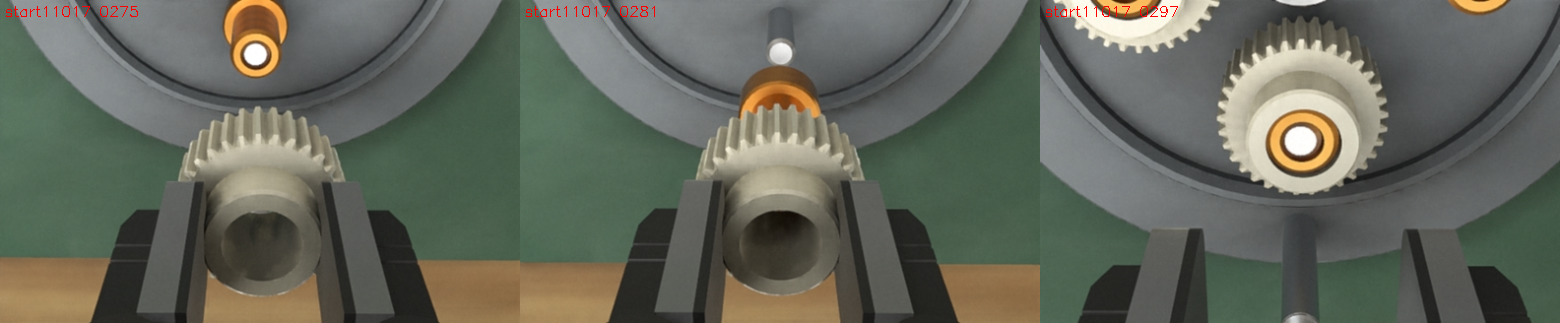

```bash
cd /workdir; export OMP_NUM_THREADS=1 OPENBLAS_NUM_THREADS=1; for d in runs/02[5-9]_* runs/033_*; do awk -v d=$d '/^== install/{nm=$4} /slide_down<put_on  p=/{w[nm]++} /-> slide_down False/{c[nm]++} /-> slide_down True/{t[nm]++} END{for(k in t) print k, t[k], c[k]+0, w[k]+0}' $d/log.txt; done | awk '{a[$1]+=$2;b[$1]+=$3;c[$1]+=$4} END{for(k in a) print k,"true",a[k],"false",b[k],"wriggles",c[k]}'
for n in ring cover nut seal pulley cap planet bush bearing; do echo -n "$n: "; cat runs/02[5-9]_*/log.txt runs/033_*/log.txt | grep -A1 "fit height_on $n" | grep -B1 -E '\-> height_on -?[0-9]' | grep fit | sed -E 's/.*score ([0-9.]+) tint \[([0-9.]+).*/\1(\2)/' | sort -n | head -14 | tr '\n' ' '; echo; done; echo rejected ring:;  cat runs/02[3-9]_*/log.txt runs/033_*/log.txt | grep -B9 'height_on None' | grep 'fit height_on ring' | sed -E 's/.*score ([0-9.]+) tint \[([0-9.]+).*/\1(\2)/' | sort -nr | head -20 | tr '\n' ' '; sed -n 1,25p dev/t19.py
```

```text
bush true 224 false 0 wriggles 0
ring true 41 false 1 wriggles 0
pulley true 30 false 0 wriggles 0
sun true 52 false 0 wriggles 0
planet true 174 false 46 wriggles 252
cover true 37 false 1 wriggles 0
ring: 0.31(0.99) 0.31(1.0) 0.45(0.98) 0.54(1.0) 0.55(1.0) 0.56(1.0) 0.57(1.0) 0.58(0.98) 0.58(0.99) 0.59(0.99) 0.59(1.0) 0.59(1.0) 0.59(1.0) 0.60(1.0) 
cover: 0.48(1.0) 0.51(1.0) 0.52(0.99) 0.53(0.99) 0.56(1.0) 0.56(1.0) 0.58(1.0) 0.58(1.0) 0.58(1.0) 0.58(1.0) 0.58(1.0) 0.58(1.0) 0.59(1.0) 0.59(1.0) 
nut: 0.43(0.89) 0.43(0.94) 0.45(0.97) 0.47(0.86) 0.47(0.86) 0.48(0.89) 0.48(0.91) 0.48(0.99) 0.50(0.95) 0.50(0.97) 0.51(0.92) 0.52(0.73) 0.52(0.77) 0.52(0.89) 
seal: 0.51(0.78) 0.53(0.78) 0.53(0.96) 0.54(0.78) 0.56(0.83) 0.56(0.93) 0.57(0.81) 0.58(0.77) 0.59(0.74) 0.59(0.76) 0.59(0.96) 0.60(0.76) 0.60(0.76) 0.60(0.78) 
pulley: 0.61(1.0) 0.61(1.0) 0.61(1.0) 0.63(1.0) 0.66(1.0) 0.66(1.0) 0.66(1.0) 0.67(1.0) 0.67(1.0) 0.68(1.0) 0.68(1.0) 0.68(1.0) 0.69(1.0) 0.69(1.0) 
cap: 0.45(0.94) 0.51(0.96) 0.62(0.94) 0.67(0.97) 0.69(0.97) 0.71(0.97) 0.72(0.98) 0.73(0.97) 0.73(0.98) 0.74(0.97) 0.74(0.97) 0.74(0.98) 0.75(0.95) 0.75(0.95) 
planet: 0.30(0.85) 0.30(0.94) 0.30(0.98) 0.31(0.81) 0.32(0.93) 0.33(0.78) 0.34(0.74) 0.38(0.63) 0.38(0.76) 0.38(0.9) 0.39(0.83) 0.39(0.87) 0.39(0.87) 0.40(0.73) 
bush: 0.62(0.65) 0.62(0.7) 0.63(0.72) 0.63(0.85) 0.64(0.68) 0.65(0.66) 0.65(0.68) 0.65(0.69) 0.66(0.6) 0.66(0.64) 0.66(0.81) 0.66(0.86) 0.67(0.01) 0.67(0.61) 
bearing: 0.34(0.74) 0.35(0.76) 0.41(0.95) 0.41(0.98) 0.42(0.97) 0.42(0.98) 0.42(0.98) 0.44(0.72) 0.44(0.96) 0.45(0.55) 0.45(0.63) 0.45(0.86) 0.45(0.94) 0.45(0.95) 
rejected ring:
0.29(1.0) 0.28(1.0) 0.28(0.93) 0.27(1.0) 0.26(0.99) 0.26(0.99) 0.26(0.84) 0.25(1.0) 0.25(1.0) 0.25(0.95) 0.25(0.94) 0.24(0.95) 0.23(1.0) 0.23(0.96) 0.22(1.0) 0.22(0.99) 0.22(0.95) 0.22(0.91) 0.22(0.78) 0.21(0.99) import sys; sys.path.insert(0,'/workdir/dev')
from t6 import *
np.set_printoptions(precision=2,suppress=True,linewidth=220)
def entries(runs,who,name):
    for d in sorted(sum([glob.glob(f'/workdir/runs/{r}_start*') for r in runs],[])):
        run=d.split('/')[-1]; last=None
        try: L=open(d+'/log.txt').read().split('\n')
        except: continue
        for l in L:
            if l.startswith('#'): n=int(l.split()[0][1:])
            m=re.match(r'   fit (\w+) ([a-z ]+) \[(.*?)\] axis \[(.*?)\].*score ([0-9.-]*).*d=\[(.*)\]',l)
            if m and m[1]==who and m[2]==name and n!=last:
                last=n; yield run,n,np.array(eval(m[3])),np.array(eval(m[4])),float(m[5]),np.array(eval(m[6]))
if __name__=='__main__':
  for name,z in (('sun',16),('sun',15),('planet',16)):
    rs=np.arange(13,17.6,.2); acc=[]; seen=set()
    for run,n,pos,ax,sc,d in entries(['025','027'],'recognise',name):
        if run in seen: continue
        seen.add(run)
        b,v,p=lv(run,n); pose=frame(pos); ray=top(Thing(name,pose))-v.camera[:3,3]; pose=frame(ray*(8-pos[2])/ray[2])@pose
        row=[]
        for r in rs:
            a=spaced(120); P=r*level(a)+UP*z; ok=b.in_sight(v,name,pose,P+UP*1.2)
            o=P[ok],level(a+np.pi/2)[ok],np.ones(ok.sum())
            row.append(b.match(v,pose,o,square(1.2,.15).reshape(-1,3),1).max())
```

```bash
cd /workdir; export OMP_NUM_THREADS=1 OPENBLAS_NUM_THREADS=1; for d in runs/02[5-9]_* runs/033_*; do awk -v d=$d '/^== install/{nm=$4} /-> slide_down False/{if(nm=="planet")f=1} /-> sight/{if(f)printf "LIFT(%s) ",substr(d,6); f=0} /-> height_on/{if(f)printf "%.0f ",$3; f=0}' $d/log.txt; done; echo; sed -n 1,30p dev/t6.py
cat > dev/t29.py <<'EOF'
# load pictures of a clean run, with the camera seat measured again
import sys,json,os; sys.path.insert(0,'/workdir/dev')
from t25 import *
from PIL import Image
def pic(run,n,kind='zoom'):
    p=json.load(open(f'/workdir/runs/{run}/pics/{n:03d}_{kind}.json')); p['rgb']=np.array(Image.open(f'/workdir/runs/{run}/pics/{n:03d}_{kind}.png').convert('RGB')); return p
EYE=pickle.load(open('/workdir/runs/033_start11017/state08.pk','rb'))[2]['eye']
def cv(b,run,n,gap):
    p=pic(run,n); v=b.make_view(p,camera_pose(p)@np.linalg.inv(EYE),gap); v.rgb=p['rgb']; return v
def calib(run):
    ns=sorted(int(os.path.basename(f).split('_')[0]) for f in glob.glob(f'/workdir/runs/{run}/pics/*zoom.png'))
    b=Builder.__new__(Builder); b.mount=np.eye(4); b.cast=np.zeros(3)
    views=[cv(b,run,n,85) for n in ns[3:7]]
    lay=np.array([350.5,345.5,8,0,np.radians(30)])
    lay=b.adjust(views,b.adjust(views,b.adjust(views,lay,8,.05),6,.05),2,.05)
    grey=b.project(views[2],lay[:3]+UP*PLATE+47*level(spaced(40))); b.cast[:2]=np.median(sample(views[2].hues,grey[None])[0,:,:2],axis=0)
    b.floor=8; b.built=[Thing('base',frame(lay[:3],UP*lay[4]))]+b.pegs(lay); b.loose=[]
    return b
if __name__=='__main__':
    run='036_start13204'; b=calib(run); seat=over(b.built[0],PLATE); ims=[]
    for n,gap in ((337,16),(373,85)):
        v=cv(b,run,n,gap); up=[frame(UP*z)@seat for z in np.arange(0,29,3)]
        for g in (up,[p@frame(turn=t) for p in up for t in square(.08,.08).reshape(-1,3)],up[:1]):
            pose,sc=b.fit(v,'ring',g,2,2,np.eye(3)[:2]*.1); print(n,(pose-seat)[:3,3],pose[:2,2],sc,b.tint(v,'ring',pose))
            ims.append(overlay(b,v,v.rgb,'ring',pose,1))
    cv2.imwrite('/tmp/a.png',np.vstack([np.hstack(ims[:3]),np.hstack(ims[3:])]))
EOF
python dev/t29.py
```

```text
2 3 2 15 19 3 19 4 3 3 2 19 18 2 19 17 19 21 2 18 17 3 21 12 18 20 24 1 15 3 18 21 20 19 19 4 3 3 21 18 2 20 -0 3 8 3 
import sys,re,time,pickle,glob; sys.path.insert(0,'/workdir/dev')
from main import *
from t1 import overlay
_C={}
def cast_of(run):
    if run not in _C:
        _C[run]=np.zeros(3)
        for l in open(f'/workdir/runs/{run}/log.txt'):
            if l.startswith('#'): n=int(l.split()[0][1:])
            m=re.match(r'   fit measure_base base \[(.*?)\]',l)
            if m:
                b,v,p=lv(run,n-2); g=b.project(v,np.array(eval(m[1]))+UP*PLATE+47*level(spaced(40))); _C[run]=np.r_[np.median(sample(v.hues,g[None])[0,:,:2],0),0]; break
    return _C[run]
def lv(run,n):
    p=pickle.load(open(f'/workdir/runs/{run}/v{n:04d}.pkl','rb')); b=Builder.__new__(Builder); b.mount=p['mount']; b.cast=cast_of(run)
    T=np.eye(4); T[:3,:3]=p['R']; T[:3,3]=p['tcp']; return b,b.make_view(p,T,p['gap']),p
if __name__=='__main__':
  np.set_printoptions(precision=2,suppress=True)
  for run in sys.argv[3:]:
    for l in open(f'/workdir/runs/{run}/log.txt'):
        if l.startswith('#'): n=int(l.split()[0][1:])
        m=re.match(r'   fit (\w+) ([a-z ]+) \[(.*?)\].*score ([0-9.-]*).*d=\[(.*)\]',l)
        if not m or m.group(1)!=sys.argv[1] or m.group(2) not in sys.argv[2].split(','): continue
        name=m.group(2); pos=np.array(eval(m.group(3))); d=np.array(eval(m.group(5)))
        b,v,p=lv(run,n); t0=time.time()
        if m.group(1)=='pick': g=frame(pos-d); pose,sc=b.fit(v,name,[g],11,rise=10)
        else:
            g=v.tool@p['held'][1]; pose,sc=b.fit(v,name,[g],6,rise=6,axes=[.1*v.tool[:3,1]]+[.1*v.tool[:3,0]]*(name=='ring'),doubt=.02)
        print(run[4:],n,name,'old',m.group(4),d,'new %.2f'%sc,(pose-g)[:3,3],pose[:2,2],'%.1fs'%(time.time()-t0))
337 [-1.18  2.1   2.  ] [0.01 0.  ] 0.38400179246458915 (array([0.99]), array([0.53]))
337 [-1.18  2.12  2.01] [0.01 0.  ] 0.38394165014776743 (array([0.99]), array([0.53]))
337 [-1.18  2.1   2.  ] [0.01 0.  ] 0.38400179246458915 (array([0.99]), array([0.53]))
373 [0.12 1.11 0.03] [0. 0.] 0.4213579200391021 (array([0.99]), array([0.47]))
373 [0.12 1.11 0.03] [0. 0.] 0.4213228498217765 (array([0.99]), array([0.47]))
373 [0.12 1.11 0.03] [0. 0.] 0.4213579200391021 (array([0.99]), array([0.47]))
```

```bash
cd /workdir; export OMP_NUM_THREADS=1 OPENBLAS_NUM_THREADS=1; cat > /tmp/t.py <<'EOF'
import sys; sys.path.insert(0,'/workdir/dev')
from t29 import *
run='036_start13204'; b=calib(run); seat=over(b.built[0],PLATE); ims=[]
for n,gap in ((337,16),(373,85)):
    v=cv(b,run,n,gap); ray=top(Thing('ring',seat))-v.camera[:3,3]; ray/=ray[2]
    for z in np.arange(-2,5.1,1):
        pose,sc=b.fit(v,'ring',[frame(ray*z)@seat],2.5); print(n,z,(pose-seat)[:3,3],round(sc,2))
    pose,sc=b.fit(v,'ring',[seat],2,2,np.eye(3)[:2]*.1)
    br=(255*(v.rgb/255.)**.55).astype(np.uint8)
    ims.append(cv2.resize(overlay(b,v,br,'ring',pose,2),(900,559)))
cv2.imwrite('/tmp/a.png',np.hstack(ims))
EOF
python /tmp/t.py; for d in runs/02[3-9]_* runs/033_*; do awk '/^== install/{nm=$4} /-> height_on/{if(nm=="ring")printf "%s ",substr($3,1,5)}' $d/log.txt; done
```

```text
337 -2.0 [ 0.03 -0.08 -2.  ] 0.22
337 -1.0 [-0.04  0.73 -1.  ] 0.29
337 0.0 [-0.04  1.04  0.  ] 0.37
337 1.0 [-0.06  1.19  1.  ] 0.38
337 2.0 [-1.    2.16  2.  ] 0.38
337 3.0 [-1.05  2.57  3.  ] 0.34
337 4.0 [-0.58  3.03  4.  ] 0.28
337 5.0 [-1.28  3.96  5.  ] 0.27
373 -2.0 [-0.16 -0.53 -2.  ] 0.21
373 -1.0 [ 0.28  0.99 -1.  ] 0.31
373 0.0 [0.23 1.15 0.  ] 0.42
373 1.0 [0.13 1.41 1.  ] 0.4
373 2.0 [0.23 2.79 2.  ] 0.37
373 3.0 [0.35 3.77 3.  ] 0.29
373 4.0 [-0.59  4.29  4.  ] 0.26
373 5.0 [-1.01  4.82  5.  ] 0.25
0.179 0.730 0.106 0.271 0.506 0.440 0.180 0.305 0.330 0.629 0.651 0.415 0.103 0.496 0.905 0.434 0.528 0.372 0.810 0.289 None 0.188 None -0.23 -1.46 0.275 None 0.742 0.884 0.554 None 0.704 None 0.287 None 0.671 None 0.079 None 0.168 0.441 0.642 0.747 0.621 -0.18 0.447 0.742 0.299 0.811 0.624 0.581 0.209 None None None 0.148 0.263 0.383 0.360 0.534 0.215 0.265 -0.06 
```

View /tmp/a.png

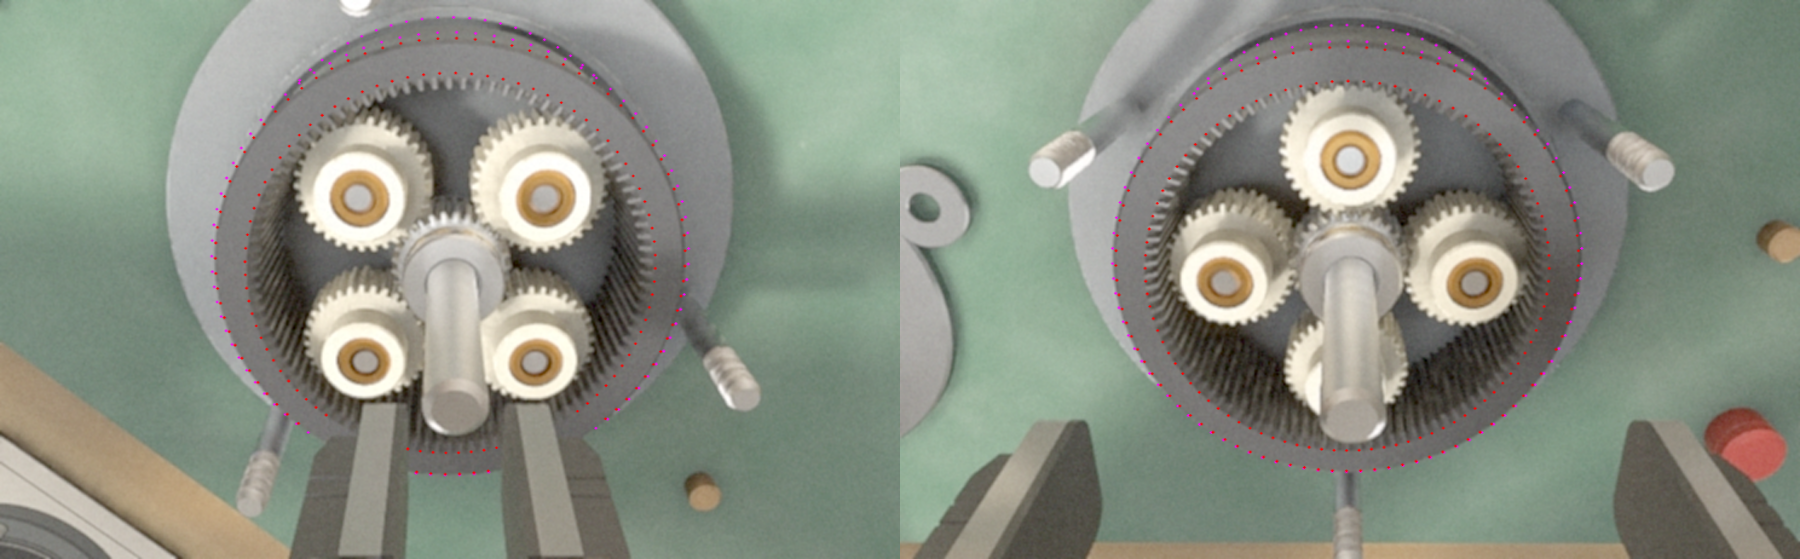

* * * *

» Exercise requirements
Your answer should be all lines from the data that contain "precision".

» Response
np.set_printoptions(precision=2,suppress=True,linewidth=220)
  np.set_printoptions(precision=2,suppress=True)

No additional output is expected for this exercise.